I've been with my partner for nearly three years now, have a child with him already (18 months) and am expecting another on the 25th of July. The past few months i have been feeling really detached from him, and irritated by everything he does or says. I started really hating him touching me in any way, not just sexually. I have severe SPD (symphysis pubis dysfunction) which causes me constant pain in any sort of movement and makes sex the last thing on my mind. So during a google search i came across mumsnet which answered why i might be feeling this way towards my partner :- little sleep, depression, stress and no time alone being the main "symptoms" for me.
My partner doesn't work atm, having recently been layed off just before Christmas, so we are around each other constantly. He also doesn't seem to want to look for another job, saying he wants to bond with baba when he arrives, which although i can accept i just want to yell at him to grow up and take some responsibility, stop being so work shy (he has been in and out of work for the past two years, gets bored very easily) and take care of his family. Is this wrong of me to ask this? Especially when i haven't worked since just before my daughter was born in dec 09?

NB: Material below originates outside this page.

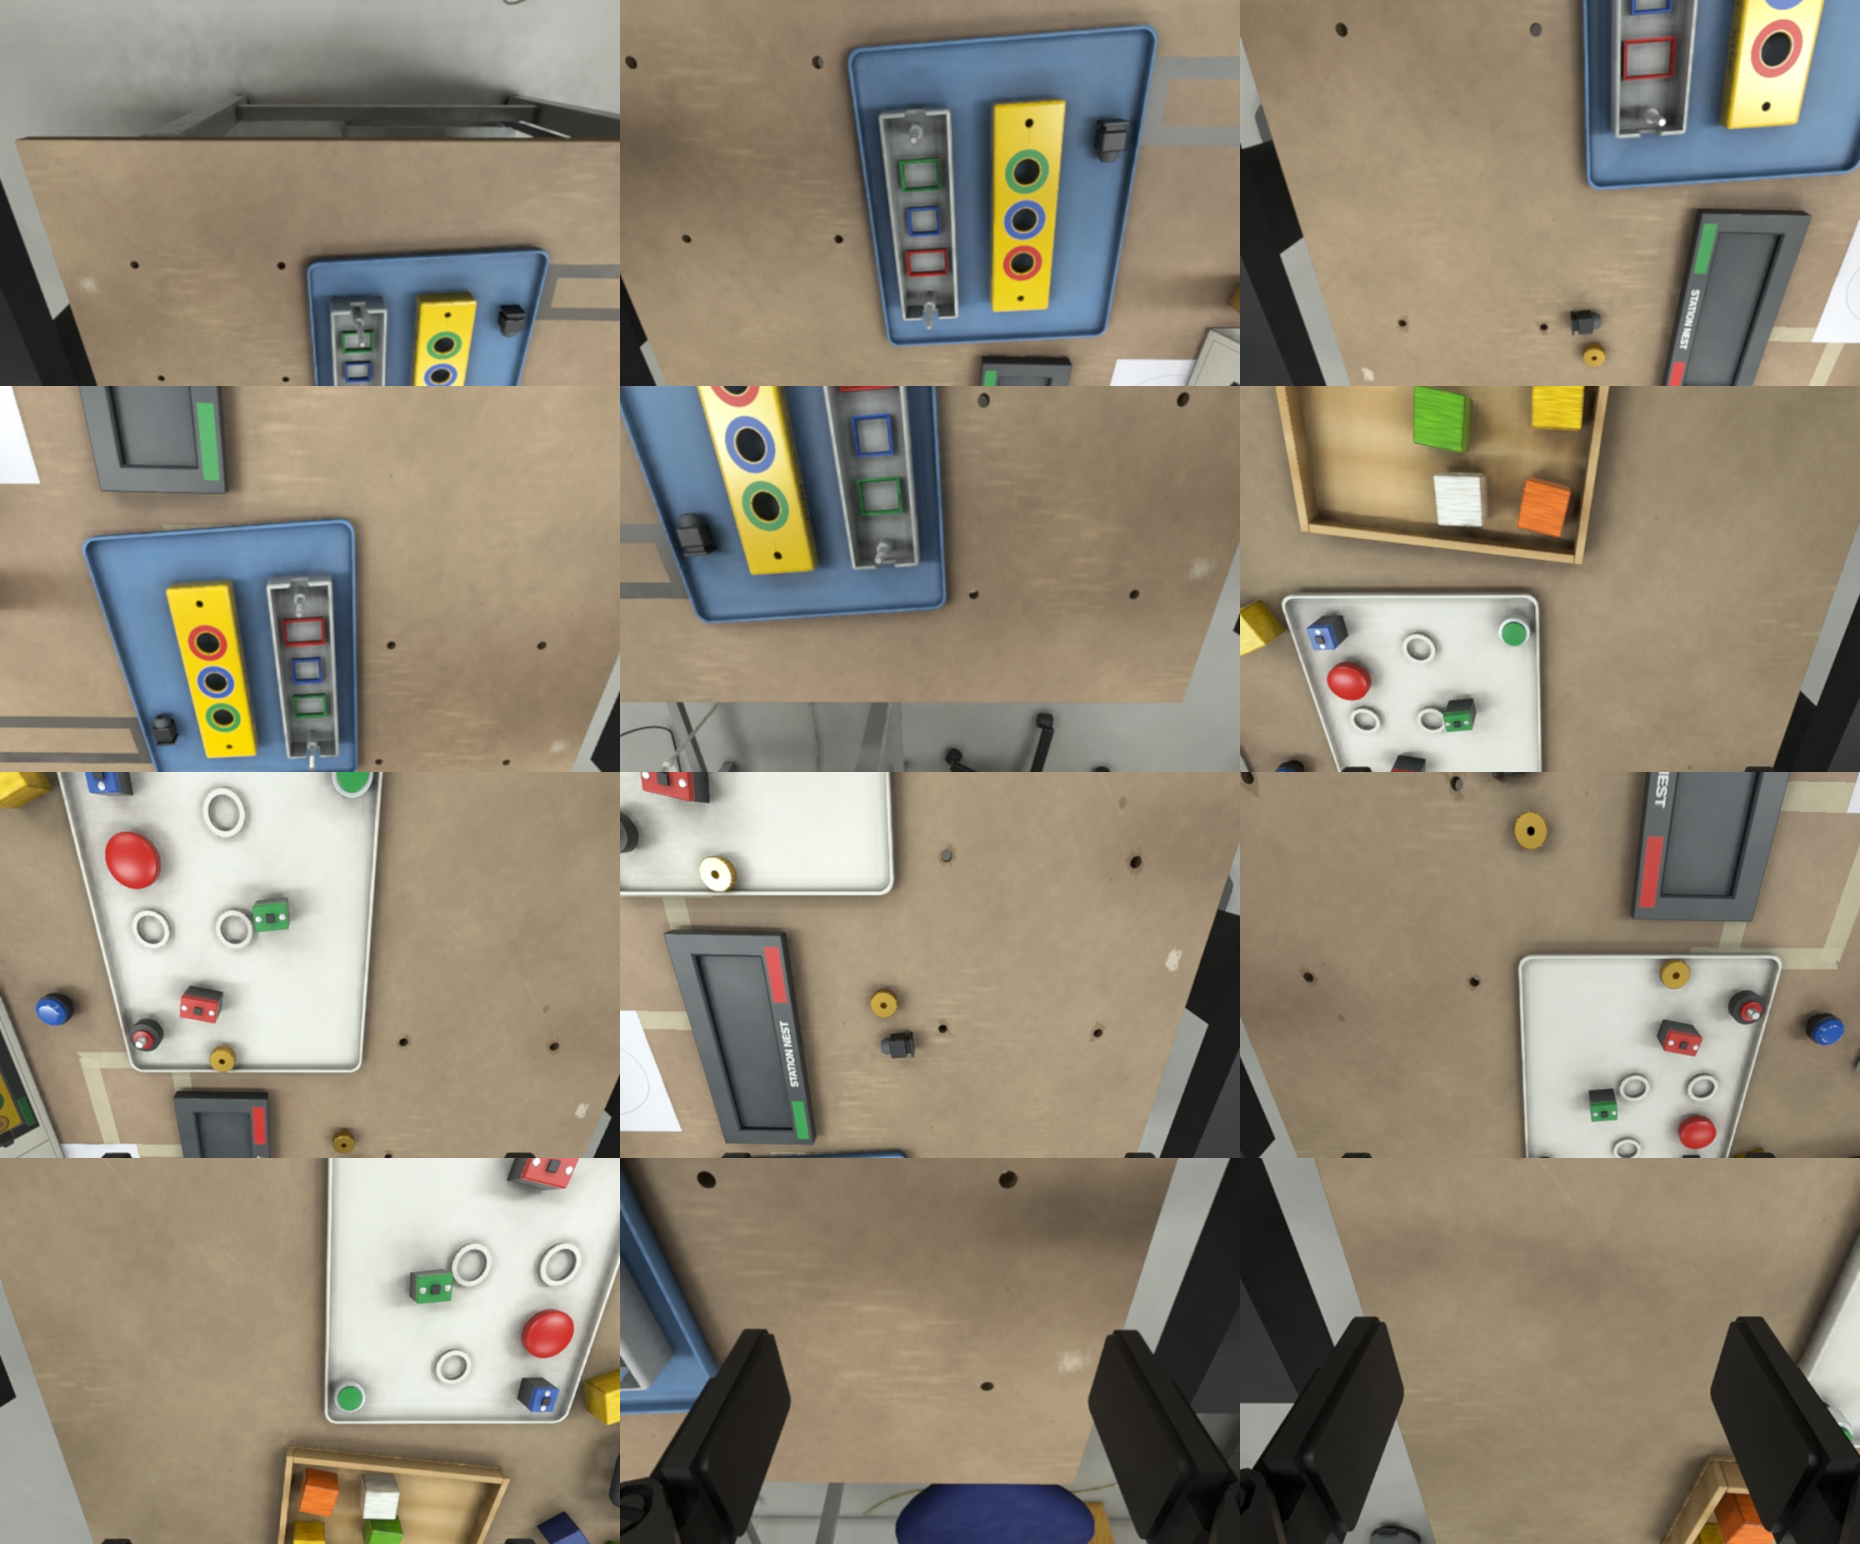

Today we were having an argument about his family. His gran is in hospital about to get hip surgery, and it could possibly endanger her life. But she lives at least an hours car journey from us, or two hours on the train. I suggested that he would have to go see her by himself, obviously he could take our daughter, but i wouldnt be able to make the train journey due to said pain and how far along in pregnancy i am. This resulted in him asking his mum to take me through on friday so we could all visit his gran instead of him going by himself. Well i refuse to get in his mothers car for three reasons, a) the brakes don't work properly, b) his mother is a terrible driver and c) the journey would be too long painful and uncomfortable for me. Obviously a huge argument took place after, and my partner is taking the stance that i make everything about myself and i am being incredibly selfish.
I will admit that a lot of this pregnancy i have thought about myself and how i am feeling physically and emotionally etc, but i have had a rough pregnancy this time round. i was bed bound in March due to severe kidney infections and as my pregnancy has progressed my SPD has just got worse, making one of my legs barley able to move. So i guess what im trying to say is am i being selfish? Should i just deal with it and go see his gran (not in the car i wont endanger my children like that) or should i stick to the fact that i dont feel physically up to the journey?
i tried to talk to him earlier about what i had found out about what could be causing me to feel so distant to him and all i got in response was "ok" and that was it. Left feeling very confused and upset and now i don't even know if this relationship is worth saving? Any advice?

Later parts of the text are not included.